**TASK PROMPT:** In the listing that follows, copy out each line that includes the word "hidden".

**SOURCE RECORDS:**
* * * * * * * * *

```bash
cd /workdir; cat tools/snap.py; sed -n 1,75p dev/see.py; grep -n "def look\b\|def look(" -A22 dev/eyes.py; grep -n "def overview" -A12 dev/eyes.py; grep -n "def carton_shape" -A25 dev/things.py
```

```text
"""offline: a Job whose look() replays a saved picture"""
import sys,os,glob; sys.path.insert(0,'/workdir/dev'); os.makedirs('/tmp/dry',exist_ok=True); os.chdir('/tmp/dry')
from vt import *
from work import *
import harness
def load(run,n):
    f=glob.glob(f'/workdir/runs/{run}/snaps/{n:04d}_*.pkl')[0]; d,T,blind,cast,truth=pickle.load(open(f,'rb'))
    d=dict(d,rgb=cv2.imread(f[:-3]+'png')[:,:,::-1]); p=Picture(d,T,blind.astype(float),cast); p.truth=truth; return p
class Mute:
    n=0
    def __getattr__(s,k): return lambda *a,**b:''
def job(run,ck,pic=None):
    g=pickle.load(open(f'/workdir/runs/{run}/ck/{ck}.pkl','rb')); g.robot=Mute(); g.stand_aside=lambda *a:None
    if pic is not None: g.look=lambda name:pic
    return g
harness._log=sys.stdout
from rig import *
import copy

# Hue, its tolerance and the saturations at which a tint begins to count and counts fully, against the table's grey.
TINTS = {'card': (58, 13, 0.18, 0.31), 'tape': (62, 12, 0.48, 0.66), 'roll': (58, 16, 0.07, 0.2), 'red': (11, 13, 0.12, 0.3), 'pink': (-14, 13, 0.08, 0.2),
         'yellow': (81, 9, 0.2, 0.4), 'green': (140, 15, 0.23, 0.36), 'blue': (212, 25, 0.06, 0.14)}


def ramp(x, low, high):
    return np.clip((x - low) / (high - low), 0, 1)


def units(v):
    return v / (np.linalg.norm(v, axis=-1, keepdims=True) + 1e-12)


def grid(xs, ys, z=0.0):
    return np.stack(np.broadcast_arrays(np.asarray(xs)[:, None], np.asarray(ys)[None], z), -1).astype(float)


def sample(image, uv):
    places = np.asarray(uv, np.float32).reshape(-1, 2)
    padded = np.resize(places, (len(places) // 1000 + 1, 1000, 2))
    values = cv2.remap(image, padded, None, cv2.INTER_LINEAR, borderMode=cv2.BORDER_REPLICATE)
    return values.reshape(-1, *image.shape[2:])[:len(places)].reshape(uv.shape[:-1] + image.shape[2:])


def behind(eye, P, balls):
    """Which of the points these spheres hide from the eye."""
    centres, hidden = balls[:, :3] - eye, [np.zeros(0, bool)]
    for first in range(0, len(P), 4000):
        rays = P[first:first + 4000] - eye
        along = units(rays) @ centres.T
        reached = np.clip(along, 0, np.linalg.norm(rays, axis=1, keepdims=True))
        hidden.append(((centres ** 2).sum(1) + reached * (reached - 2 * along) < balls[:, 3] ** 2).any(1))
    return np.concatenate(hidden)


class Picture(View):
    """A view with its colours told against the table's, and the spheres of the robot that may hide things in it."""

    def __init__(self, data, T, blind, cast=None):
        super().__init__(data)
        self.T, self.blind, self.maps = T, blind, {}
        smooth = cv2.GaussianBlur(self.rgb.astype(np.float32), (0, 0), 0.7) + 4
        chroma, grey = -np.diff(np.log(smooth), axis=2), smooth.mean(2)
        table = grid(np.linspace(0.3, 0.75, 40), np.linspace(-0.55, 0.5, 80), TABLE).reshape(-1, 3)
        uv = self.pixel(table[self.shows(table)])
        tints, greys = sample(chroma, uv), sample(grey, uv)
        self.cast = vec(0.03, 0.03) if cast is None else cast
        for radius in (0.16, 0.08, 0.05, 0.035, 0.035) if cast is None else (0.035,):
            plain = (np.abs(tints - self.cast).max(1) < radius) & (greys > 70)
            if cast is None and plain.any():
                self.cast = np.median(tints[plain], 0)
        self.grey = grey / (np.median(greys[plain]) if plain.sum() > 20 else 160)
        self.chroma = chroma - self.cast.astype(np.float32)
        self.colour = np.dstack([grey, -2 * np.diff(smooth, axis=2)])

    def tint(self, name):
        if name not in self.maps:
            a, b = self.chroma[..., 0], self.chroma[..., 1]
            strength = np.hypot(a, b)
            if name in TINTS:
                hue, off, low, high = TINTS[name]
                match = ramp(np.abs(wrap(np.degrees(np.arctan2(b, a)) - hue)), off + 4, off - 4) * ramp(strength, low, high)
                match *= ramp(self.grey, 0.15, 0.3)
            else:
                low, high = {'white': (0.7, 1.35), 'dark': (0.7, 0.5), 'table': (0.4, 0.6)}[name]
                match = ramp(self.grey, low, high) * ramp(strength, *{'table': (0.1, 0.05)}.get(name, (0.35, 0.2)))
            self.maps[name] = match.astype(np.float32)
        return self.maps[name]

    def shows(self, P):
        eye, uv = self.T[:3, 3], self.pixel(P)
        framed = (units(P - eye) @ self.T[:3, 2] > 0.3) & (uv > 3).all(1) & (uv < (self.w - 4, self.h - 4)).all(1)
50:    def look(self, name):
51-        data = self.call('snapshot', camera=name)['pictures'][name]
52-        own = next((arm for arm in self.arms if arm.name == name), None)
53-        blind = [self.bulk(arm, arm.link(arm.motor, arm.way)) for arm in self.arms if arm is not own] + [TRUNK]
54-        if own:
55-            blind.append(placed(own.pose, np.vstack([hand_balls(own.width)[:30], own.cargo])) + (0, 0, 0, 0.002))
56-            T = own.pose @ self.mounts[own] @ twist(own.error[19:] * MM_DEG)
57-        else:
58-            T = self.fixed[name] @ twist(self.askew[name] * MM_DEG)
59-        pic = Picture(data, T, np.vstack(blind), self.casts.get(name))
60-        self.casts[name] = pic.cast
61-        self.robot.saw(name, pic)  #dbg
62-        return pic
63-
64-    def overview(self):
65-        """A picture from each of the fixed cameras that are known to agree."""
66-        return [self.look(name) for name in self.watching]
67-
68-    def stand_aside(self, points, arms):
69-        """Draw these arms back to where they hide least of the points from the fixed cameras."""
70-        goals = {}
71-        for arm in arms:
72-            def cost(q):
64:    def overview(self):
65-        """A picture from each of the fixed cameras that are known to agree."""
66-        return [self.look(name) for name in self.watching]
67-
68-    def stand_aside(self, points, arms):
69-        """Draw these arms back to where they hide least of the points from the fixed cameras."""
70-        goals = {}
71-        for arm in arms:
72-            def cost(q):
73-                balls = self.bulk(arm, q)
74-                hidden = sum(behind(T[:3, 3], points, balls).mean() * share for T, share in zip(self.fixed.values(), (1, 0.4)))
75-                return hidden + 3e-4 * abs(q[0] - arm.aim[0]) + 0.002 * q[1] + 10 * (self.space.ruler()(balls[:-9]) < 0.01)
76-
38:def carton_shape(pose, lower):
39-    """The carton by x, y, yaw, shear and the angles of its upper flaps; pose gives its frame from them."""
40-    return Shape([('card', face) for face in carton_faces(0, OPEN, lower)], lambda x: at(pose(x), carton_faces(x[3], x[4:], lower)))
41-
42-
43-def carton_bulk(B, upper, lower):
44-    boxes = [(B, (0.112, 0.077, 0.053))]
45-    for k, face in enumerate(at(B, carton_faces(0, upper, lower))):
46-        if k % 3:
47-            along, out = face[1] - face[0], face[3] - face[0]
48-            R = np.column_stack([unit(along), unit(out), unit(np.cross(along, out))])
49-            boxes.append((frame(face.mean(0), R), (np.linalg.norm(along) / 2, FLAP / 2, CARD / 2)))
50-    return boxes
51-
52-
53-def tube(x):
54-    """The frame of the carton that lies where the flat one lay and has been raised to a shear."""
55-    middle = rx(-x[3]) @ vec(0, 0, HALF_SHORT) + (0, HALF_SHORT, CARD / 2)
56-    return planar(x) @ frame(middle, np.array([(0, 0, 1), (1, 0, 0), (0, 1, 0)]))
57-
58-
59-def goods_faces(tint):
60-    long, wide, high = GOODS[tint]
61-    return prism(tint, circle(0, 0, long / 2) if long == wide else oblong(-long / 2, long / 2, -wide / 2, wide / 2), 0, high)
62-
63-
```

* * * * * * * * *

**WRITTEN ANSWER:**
    centres, hidden = balls[:, :3] - eye, [np.zeros(0, bool)]
        hidden.append(((centres ** 2).sum(1) + reached * (reached - 2 * along) < balls[:, 3] ** 2).any(1))
    return np.concatenate(hidden)
74-                hidden = sum(behind(T[:3, 3], points, balls).mean() * share for T, share in zip(self.fixed.values(), (1, 0.4)))
75-                return hidden + 3e-4 * abs(q[0] - arm.aim[0]) + 0.002 * q[1] + 10 * (self.space.ruler()(balls[:-9]) < 0.01)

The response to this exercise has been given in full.